ミシュランへの道 やきとりや人生8

どこの店にもない「〇〇〇」オリジナルの焼き鳥メニューは数多くあった。その数々がお世辞ではないが、すべておいしかった。


この評判が代々木界隈に行き渡り、近所に住んでいる住民や、噂を聞きつけた近所の大企業の人たちも、よくお店に来店した。このころは、予約が1ヶ月待ちとかで繁盛していた。


やがて「〇〇〇」は、数人のアルバイトも入り、スタッフも充実した。アルバイトに地酒の銘柄と特徴を覚えさせた。時給が良かったので、募集してはすぐに応募に来た。


大学生のアルバイトは都合が悪くなると、友人や後輩をアルバイトに来させた。そんなフレンドリーな関係だった。Oさんのホテル仕込みのサービスも教え、そんなサービスがお客さんに気に入られた。


お客さんには注文もしていない?ハーゲンダッツや手作りケーキ、郷里の北海道の特産品などを出していた。(もちろんサービス)接客でも、汗を拭いながら対応していた。


そんなフレンドリーな接客が客さんに受けていた。巨漢の◯さんは、毎日狭い厨房と店内を汗だくになって動いていた。


その当時の頃を思い出すと、閉店してレジを見ると「1万円札があふれんばかりにあった」と言う。消費税前のことだ。消費税がなかった分、中小企業は売り上げが全部収益になっていた。


それで中小企業は元気だった。それが橋本龍太郎政権の時期に、消費税3%という重税の始まりだった。この消費税が日本全国の中小企業に大打撃を与えた。


お店も開業当初は消費税がなかった分、がっぽがっぽ稼げていたのだ。それが消費税導入と同時に右肩下がりになったのは言うまでもない。


この下降現象は「○○○」に限ったことではなく、飲食店は致命的な売り上げ減の税金だった。


個人商店はこれにより淘汰され、この頃から倒産がじわじわとまん延していた。それまでの倒産とは違う意味で。

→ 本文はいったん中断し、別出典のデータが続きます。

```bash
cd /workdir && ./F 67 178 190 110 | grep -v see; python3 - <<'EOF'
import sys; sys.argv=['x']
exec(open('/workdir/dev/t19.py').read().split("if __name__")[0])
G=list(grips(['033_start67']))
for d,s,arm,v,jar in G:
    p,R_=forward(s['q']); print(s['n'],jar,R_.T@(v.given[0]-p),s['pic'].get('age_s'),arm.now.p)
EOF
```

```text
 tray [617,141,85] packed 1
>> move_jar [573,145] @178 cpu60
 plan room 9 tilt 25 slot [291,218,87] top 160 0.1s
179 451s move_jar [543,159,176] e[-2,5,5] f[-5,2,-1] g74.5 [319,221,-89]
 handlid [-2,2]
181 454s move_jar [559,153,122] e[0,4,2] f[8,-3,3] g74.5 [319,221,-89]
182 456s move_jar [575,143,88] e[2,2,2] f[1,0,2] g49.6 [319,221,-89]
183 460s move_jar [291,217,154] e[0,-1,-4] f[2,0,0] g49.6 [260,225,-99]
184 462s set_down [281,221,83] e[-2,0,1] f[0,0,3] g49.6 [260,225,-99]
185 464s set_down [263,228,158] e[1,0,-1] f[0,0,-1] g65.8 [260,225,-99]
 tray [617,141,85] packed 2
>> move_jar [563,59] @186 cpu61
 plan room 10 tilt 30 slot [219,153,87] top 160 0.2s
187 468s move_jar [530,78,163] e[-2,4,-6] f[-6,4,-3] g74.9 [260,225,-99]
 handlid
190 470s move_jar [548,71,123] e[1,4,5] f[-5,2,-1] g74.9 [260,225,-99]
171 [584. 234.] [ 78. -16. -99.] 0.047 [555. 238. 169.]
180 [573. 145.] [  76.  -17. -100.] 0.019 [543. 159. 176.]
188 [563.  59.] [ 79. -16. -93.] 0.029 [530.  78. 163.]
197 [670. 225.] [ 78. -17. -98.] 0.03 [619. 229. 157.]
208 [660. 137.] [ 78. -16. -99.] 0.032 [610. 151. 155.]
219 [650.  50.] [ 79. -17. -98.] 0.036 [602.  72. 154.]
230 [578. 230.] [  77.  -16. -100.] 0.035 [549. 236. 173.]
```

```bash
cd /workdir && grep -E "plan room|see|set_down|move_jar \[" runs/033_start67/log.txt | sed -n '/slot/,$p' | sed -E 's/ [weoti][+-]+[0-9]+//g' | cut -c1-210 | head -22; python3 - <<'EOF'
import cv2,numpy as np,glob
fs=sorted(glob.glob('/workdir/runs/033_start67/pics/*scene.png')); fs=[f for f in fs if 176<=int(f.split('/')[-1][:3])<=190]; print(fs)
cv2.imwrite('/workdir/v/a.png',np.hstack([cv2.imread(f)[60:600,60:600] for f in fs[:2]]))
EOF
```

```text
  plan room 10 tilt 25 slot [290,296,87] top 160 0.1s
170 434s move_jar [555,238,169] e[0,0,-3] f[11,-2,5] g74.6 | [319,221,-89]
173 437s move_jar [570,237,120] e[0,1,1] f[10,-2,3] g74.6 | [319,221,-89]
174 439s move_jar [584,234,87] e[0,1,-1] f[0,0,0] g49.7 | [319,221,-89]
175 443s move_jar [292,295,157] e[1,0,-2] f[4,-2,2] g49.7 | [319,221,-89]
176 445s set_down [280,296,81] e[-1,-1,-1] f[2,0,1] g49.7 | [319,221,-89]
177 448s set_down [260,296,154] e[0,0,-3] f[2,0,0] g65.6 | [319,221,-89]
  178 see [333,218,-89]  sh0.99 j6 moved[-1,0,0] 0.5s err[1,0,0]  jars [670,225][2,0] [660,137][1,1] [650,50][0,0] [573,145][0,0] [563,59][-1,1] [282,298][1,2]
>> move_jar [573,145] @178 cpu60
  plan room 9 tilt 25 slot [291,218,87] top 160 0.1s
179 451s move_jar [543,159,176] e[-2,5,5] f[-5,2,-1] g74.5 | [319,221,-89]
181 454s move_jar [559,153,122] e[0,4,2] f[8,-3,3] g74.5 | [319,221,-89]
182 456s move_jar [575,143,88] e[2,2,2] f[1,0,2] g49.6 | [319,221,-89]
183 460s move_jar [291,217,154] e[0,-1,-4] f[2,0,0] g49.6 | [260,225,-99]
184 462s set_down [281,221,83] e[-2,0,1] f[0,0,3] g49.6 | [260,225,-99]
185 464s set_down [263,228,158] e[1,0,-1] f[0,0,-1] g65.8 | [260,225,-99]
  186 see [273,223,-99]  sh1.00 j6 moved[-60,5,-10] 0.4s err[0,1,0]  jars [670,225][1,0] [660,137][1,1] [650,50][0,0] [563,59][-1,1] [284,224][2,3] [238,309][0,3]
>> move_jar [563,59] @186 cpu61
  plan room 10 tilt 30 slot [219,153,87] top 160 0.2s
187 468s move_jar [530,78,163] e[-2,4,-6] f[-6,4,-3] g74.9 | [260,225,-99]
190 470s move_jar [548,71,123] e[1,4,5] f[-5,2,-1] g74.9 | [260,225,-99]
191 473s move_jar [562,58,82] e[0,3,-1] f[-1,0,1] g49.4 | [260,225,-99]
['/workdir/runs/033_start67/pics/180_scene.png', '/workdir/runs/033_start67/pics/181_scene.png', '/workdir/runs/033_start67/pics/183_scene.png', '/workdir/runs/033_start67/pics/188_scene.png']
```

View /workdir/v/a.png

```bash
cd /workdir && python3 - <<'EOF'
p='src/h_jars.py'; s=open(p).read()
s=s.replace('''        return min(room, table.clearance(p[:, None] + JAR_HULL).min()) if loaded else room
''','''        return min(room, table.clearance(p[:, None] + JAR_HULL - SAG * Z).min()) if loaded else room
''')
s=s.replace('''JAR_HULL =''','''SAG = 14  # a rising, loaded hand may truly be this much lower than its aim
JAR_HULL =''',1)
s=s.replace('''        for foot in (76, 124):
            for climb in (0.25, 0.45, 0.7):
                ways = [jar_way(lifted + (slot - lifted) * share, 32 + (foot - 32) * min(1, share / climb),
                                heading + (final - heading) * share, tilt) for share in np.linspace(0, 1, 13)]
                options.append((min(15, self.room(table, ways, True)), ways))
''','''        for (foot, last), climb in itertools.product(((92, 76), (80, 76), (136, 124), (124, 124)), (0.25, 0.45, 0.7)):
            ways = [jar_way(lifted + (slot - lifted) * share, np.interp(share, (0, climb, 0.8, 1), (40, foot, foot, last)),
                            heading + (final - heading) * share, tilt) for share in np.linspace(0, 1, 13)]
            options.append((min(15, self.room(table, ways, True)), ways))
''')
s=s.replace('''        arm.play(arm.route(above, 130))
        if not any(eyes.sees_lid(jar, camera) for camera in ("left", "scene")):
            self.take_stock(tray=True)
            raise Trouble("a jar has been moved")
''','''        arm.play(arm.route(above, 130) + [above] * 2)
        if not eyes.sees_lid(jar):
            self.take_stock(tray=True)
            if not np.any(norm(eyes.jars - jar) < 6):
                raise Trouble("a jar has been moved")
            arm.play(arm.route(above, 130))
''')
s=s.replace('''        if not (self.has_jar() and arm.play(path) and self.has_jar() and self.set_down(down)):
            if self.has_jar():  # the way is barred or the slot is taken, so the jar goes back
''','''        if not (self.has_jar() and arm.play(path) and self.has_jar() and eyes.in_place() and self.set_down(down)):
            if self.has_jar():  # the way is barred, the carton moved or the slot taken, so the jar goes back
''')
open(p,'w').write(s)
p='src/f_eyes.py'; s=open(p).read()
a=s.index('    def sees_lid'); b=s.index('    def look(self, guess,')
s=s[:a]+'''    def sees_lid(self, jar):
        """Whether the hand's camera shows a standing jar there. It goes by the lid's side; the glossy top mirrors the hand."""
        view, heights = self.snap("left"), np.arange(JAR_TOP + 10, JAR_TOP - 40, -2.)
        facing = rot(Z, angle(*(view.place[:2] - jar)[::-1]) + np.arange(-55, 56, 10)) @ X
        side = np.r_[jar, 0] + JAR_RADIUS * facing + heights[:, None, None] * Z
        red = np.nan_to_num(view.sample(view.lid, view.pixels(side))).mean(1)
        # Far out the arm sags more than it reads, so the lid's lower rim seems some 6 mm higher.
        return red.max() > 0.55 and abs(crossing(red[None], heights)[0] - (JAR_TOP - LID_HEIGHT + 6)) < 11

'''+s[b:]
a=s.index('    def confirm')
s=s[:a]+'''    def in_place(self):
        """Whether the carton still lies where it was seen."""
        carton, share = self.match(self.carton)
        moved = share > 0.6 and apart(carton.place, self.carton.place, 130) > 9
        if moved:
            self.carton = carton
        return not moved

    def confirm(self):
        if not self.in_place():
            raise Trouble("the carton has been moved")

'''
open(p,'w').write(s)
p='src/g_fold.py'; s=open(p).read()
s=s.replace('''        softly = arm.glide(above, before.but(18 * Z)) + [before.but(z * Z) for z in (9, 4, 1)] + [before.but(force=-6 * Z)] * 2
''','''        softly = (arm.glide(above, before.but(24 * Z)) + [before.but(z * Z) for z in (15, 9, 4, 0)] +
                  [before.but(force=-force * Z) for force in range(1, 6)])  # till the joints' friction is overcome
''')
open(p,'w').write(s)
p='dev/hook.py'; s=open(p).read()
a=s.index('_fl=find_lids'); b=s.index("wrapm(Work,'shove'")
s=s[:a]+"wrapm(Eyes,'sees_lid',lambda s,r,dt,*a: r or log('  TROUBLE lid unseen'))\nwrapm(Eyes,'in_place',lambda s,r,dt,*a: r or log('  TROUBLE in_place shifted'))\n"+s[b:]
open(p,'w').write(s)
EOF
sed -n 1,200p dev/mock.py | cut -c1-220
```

それは経営者が努力すればなんとかなった世界だったが、消費税導入は、今まで経験したことのない経済システムに中小企業はさらされていった。


一生懸命に事業をやればなんとかなった。それが消費税導入前。消費税という税金が登場したと同時に、綱渡りのギリギリで営業してきた飲食業は、次々と倒産の憂き目にあった。


それが当時の社会現象だった。国民が反対しようとも、勝手に法律を作り勝手に人の財布に手を入れてくる財務省と税務署には、誰もが憤りと怒りを感じていた。


社会保障費も上昇する中、広く薄く国民が負担するために、消費税という年貢を国民に押し付けて強制的に徴収してきた。


当然この政府のやり方に、Oさんも怒り心頭だった。せっかく軌道にのってきた事業に暗雲が立ち込めた。しかし彼はラッキーだった。


それは、消費税前に次の店を出せるほどの資金をつくることができたからだ。それは滑り込みセーフといったところだ。運がよかったのだ。


さらに彼の運気はグングン上昇した。前に夢で見た焼き鳥屋の夫婦の守護霊に助けられたから?かも知れない。


そして半地下のお店では、幽霊が出ると言う噂もあった。霊感のあるアルバイトの子が「店長・・・あの階段のところに女性がいます・・・」とよく言っていた。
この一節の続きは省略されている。